A nosso ver, ambas as hipóteses apresentam inconsistências. Vejamos:

A primeira, na simplicidade de uma formulação alheia às mudanças históricas, não se dá conta de que a experiência cultural constituída pelo conjunto que, para evitar nomenclaturas anacrônicas ou equívocas, podemos genericamente chamar “artes verbais”, em torno de meados do século XVIII  torna-se objeto de profunda reconcepção, destinada a prosseguir ao longo do século XIX e a consumar-se no início do século XX. Os elementos convergentes nessa reconcepção podem ser esquematicamente indicados.

Um deles é a nova idéia de autor então formulada: à compreensão antiga e medieval de autor como autoridade, ou modelo discursivo chancelado pela tradição e passível de imitação, emulação, comentários e glosas, segue-se o ideal romântico e moderno de autor como individualidade criativa. Para ilustrar a referida compreensão antiga e medieval — tão estranha ao pensamento corrente de hoje, tributário da mentalidade implantada com o romantismo — , podemos mencionar duas situações: 1ª – na pedagogia medieval, as palavras Aristóteles e Cícero não funcionam como nomes próprios de indivíduos autores, mas sim, por um processo metonímico, nomeiam duas disciplinas do trivium: aristóteles designa a dialética e cícero, a retórica (cf. Hansen, 1992, p. 29); 2ª – a chamada Antologia palatina, reunião da epigramística grega compilada no período compreendido entre os séculos I d. C. e IX-X (assim chamada por ter sido descoberta na Biblioteca Palatina de Heidelberg, no século XVII), distribui os seus cerca de três mil e setecentos poemas em dezessete livros; os organizadores, alheios ao critério moderno de consolidação de autorias individuais, consagram os diversos livros a distintas modalidades de epigramas — por exemplo: amoroso – livro V; votivo – livro VI; funerário – livro VII; descritivo – livro IX; exortativo – livro X; báquico e satírico – livro XI; pederástico – livro XII; aritmético, enigmático e oracular – livro XIV (cf. José Paulo Paes. Paladas de Alexandria; epigramas. São Paulo: Nova Alexandria, 1993. p. 25-6) — , o que levou o tradutor contemporâneo, num claro sintoma de sua identificação liminar com a noção de autoria corrente apenas a partir do romantismo, a lamentar a “… a circunstância de os quase quatro mil poemas da Palatina estarem ordenados por assunto ou tipos e não por autores [, dissolvendo-se assim] a ‘singularidade dos poetas individuais’ num magma de glosas dos mesmos e ‘reiterados temas’ ” (Paes, op. cit., p. 27).

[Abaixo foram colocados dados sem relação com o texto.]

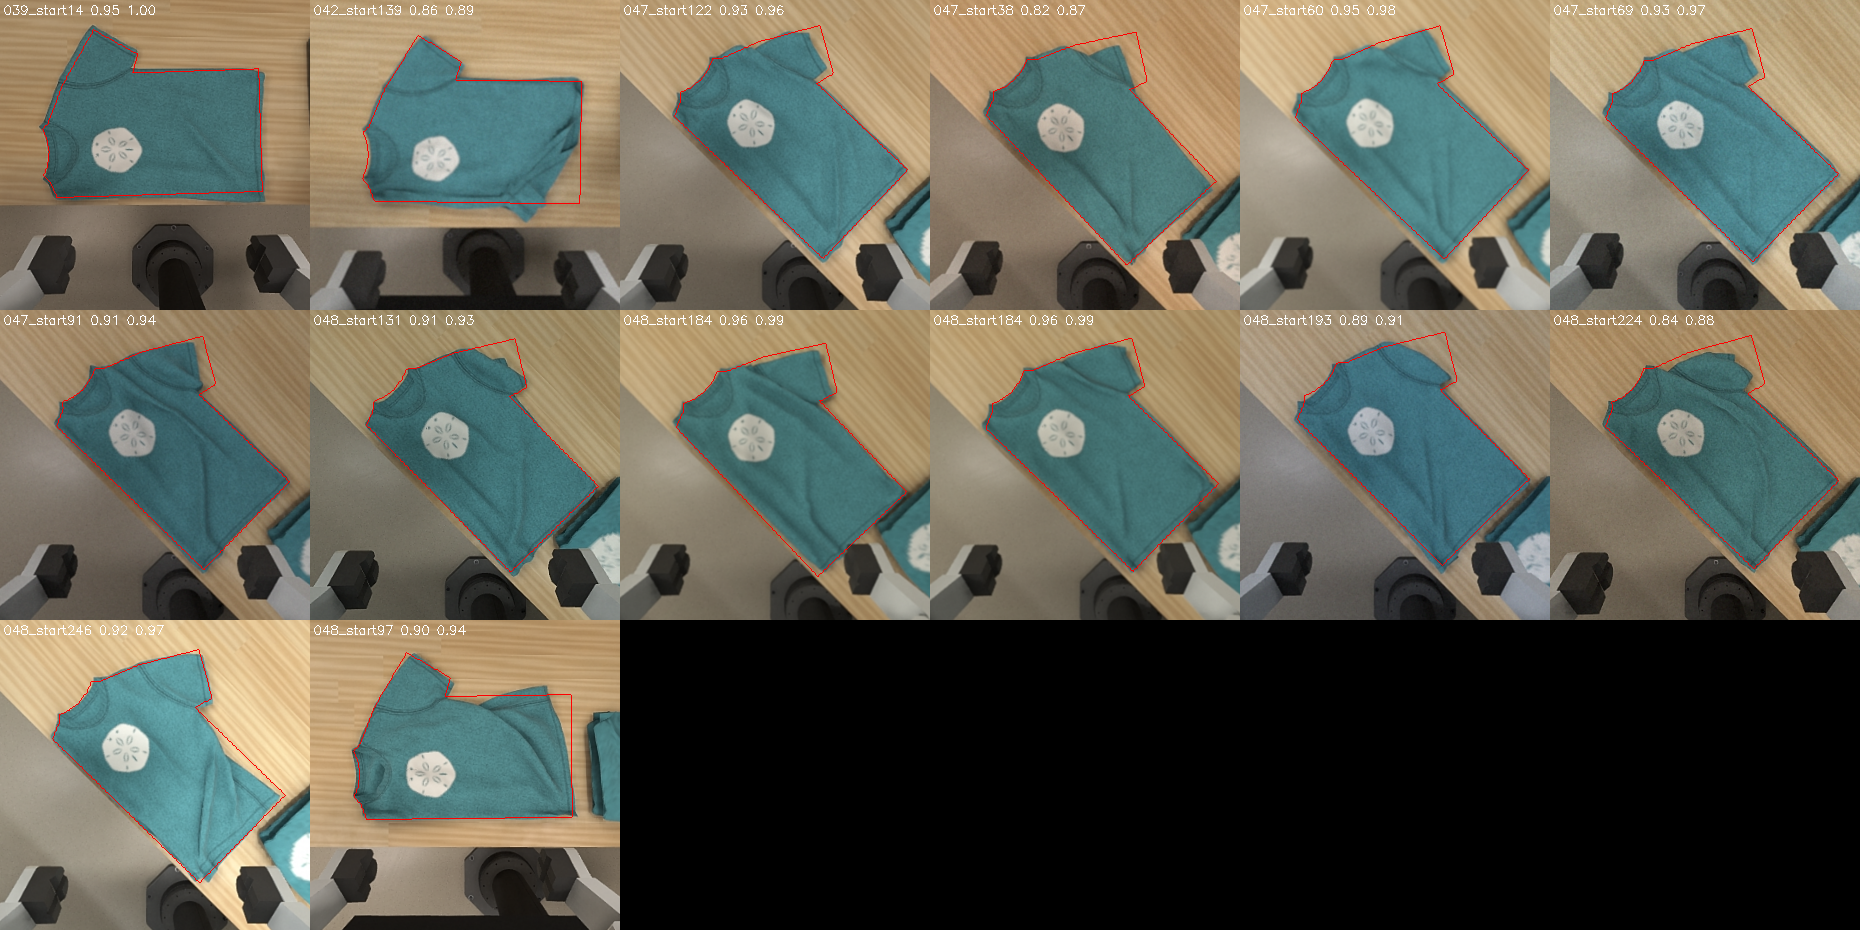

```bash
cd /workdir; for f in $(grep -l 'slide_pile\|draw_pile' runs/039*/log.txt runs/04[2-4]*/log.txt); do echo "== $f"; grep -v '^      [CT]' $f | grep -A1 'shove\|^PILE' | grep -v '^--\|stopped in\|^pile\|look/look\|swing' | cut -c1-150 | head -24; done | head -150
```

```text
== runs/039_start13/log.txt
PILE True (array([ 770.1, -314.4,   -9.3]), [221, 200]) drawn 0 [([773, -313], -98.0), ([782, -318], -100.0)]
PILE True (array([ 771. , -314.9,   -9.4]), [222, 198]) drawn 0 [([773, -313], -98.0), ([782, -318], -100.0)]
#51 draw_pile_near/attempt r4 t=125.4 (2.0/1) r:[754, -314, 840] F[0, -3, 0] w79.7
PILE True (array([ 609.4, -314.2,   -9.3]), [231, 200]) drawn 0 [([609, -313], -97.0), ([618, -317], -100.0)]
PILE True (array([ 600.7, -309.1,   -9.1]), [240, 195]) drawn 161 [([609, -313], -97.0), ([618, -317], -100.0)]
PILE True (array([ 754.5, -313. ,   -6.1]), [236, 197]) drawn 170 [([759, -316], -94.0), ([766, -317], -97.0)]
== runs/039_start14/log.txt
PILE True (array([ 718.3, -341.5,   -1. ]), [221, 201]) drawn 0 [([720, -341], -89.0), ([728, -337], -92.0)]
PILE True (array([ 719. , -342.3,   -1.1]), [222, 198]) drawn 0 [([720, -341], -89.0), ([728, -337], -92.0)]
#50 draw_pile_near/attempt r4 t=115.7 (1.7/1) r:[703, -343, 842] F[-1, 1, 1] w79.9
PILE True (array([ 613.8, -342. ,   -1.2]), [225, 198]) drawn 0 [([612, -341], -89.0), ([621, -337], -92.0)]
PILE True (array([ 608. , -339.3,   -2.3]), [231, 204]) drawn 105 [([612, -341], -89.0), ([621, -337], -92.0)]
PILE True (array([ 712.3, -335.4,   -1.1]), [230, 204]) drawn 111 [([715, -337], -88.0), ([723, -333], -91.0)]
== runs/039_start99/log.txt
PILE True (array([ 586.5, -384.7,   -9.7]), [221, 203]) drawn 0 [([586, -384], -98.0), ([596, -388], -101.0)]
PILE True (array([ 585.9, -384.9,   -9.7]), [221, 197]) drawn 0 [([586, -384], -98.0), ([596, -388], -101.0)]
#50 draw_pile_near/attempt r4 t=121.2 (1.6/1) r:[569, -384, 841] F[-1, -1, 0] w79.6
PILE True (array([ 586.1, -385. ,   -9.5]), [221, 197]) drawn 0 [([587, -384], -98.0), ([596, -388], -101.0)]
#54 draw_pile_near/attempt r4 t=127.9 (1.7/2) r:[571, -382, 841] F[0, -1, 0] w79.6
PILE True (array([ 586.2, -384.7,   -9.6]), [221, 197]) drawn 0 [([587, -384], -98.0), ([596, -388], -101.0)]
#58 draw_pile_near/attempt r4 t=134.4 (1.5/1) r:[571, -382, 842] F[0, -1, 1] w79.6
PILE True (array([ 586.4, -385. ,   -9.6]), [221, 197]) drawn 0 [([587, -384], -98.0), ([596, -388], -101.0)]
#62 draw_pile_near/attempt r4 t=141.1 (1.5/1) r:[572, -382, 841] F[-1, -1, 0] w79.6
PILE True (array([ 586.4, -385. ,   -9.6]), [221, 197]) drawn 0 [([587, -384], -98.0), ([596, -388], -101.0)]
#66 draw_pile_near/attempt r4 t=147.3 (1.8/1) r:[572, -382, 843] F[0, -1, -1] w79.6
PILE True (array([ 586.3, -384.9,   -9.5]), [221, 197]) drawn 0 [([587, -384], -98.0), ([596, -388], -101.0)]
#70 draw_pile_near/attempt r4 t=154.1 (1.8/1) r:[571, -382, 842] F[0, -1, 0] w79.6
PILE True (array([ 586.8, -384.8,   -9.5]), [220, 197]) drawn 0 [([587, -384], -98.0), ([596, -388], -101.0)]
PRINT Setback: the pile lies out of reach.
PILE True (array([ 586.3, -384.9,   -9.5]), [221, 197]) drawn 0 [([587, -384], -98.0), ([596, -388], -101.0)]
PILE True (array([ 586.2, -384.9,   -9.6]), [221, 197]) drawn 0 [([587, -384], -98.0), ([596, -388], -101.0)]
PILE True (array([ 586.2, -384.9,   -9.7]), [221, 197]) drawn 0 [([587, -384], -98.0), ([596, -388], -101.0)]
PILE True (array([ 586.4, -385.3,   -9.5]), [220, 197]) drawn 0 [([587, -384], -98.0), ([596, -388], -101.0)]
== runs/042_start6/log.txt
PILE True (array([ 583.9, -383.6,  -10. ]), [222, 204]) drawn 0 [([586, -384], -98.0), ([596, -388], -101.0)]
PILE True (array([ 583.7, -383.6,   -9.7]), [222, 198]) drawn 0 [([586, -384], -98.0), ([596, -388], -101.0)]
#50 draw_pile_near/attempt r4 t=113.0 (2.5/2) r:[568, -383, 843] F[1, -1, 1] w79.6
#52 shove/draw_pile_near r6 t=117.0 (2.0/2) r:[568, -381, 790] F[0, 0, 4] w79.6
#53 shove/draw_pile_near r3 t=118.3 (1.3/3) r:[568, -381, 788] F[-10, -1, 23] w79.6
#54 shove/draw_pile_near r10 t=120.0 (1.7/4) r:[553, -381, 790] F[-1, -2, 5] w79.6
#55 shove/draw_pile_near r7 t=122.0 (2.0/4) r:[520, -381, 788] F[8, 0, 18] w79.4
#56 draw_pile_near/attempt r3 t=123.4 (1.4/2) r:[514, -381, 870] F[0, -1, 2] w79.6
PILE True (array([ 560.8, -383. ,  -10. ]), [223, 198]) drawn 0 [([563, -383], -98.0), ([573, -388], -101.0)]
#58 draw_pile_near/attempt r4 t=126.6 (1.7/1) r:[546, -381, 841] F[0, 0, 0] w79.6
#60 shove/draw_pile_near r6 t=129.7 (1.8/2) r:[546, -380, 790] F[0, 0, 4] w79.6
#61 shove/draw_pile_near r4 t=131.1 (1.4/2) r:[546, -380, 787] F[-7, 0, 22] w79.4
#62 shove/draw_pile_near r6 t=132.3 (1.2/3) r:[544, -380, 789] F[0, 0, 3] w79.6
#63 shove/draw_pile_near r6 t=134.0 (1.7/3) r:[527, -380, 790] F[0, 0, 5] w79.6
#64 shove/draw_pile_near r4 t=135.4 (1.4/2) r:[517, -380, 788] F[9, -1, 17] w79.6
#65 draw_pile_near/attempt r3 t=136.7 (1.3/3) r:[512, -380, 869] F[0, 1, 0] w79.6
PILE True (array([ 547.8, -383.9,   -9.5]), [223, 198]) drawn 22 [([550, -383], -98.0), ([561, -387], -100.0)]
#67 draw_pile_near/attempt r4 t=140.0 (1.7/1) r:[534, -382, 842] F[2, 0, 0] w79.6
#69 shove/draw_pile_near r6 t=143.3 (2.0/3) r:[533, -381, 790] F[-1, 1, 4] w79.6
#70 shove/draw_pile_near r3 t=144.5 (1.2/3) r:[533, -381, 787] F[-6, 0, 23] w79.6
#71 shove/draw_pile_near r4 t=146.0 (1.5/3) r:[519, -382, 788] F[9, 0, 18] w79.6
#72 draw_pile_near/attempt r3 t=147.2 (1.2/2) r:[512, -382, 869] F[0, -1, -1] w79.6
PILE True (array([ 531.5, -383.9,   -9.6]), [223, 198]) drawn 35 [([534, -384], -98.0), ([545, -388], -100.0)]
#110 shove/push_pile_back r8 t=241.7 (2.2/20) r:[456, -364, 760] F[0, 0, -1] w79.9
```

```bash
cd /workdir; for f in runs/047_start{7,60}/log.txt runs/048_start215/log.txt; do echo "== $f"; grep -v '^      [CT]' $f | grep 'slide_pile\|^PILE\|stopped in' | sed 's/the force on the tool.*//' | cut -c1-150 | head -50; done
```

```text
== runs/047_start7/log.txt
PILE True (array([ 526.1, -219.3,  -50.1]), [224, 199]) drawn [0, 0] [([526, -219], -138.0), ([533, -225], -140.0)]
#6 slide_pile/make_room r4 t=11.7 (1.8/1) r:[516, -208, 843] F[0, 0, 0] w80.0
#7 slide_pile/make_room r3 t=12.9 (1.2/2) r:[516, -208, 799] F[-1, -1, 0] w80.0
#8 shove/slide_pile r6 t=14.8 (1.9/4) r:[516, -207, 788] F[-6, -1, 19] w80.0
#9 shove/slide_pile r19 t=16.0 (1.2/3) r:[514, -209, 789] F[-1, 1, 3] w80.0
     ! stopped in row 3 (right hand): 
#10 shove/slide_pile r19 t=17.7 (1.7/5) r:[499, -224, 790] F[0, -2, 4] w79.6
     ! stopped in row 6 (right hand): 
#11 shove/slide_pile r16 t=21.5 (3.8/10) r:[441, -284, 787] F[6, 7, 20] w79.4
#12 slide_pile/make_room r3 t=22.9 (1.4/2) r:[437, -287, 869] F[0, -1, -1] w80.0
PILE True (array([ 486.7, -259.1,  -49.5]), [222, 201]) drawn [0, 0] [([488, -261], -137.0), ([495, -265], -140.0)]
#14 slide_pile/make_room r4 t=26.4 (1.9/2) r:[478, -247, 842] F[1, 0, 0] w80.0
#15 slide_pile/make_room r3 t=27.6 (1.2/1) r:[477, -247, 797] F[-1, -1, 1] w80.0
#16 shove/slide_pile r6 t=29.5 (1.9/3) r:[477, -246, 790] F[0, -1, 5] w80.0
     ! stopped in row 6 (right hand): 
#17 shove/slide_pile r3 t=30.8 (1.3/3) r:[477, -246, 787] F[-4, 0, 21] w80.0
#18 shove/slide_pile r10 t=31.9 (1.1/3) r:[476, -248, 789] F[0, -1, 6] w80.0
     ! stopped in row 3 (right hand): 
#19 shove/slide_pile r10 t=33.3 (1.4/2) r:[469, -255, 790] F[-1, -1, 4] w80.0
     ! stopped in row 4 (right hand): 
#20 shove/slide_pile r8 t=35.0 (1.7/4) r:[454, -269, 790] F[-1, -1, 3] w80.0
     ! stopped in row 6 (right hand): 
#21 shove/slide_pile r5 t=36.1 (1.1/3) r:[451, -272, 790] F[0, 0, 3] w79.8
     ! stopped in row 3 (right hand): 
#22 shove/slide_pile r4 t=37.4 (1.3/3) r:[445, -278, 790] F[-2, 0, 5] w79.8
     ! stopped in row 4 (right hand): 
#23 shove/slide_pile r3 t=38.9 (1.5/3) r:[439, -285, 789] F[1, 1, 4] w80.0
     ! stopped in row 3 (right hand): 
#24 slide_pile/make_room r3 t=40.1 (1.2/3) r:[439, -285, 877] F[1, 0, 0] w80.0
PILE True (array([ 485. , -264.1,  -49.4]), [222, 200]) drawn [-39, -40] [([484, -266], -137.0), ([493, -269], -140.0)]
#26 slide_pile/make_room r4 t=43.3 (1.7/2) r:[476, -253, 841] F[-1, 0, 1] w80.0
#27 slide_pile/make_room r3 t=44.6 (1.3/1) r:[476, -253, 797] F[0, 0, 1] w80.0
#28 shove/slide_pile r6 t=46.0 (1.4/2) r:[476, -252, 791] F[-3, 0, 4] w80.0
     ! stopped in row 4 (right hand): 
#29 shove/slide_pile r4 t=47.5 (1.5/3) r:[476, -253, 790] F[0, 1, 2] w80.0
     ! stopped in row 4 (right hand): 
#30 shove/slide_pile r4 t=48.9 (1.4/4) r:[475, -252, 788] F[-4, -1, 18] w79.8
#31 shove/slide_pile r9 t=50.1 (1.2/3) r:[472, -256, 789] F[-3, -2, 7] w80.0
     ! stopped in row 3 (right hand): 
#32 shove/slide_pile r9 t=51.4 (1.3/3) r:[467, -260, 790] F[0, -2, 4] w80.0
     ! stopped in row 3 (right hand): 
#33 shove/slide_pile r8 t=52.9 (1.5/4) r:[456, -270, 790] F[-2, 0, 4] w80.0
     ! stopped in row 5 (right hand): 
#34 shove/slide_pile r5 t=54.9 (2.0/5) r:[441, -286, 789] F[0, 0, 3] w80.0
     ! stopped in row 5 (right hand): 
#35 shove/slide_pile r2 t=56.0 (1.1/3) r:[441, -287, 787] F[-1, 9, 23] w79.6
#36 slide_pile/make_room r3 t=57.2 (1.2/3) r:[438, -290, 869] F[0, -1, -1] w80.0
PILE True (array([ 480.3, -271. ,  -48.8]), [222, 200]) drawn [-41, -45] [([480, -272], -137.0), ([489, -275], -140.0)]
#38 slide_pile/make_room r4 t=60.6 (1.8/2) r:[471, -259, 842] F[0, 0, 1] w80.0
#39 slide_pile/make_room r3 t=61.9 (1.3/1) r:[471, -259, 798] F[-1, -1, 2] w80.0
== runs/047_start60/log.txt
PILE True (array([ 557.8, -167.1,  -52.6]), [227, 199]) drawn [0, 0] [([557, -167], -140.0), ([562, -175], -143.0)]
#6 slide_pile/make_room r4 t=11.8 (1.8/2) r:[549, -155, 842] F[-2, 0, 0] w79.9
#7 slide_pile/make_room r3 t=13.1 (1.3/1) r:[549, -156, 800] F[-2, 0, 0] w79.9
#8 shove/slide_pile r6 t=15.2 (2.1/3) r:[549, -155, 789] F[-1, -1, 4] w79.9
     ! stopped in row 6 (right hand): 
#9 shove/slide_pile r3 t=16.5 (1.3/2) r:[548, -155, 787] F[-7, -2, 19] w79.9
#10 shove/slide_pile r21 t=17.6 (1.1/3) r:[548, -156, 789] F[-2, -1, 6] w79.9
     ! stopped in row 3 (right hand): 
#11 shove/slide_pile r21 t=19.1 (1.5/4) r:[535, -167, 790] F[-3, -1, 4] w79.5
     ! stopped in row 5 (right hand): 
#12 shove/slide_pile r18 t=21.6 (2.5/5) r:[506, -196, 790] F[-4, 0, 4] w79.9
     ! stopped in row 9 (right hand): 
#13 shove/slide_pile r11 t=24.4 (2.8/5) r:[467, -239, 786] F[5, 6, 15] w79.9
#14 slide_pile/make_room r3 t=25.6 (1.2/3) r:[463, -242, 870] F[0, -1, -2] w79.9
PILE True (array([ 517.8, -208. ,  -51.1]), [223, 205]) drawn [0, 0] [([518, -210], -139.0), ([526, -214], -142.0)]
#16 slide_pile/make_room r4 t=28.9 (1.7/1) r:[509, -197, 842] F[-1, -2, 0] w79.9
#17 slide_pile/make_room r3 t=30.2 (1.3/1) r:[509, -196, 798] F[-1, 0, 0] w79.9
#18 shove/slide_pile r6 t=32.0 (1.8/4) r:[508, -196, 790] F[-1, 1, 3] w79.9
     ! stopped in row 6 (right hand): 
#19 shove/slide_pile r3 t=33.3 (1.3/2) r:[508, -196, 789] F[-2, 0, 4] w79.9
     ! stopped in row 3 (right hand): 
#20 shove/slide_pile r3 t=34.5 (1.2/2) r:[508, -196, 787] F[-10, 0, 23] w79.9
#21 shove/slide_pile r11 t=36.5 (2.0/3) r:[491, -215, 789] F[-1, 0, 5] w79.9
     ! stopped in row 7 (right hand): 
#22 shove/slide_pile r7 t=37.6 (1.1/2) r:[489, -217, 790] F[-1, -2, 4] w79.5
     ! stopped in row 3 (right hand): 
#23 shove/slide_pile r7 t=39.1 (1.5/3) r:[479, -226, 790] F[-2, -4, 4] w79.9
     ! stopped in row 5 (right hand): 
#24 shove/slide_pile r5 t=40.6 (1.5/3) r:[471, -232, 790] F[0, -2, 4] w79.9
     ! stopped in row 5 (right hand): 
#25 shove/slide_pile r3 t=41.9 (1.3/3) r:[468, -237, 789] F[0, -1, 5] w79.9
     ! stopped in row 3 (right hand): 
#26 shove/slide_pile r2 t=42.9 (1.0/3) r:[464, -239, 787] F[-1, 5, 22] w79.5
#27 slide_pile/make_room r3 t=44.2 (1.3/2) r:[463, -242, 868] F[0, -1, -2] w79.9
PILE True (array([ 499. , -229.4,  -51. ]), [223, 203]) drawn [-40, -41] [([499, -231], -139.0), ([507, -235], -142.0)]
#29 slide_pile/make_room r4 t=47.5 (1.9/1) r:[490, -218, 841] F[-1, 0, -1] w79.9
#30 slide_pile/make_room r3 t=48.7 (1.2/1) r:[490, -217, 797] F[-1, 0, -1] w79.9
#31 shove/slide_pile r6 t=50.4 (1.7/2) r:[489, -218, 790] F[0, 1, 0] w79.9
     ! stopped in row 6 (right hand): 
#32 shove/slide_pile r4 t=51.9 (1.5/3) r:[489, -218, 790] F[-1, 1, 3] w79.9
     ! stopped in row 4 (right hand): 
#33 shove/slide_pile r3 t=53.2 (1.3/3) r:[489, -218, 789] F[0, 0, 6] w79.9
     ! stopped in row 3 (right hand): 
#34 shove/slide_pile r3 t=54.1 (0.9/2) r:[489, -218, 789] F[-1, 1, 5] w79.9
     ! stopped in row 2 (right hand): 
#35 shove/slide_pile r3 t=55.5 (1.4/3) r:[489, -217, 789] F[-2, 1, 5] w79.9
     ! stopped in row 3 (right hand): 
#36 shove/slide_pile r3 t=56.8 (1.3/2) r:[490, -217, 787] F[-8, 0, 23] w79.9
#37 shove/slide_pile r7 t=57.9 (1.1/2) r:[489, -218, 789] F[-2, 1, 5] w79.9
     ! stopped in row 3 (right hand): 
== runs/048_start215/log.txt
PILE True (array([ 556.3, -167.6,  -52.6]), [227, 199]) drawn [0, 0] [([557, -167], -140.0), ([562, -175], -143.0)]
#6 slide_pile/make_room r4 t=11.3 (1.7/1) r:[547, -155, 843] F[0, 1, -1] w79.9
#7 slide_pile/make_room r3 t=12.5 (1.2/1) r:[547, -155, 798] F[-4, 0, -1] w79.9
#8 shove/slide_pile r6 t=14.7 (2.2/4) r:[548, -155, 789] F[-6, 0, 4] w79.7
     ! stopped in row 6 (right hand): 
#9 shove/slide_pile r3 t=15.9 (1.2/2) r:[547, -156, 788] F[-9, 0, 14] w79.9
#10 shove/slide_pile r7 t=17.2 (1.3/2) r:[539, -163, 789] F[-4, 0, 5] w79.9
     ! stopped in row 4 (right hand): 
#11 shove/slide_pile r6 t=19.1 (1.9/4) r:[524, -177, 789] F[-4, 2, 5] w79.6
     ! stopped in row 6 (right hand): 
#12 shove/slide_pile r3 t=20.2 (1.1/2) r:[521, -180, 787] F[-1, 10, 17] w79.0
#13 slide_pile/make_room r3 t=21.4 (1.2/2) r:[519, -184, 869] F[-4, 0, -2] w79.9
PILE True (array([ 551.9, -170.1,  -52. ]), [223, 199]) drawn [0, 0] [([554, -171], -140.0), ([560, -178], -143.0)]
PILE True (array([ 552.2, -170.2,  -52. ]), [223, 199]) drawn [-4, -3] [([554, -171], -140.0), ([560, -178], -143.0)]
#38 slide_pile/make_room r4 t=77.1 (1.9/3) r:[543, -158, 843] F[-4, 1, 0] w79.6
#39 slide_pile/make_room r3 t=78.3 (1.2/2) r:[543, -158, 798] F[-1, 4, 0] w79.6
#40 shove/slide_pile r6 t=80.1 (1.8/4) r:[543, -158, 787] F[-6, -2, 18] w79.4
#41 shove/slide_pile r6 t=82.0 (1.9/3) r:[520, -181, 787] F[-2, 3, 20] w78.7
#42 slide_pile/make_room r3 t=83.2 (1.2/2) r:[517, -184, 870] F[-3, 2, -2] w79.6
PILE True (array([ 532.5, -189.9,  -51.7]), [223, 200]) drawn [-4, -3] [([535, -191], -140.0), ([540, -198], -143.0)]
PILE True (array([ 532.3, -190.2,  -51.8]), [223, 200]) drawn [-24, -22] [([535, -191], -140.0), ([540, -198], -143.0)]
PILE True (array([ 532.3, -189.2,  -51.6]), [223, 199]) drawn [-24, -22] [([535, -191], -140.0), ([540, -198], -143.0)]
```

O outro fator da reconcepção em apreço advém do aprofundamento na divisão social do trabalho processada na aurora da modernidade. No campo intelectual, se até então heterogêneos produtos discursivos — prosa e verso; ciência e ficção; eloqüência; história; filosofia; carta — submetiam-se à mesma arte (no sentido clássico, isto é: técnica, habilidade, perícia, ofício), a partir de meados do século XVIII observa-se o crescimento da distância conceitual entre razão e imaginação, atribuindo-se competências específicas para a configuração verbal de cada uma dessas experiências: filosofia e ciência se ocupam com a razão, enquanto a imaginação (noção aliás tangente às de sensibilidade, sentimento e percepção) torna-se apanágio de uma arte (agora no sentido moderno, isto é: gratuidade estética, manifestação do belo, exposição do sentimento individual), cujos diversos gêneros — lírico, narrativo e dramático — logo seriam recobertos pela palavra literatura, então submetida a  um processo de reciclagem de significado, a ser adiante detalhado.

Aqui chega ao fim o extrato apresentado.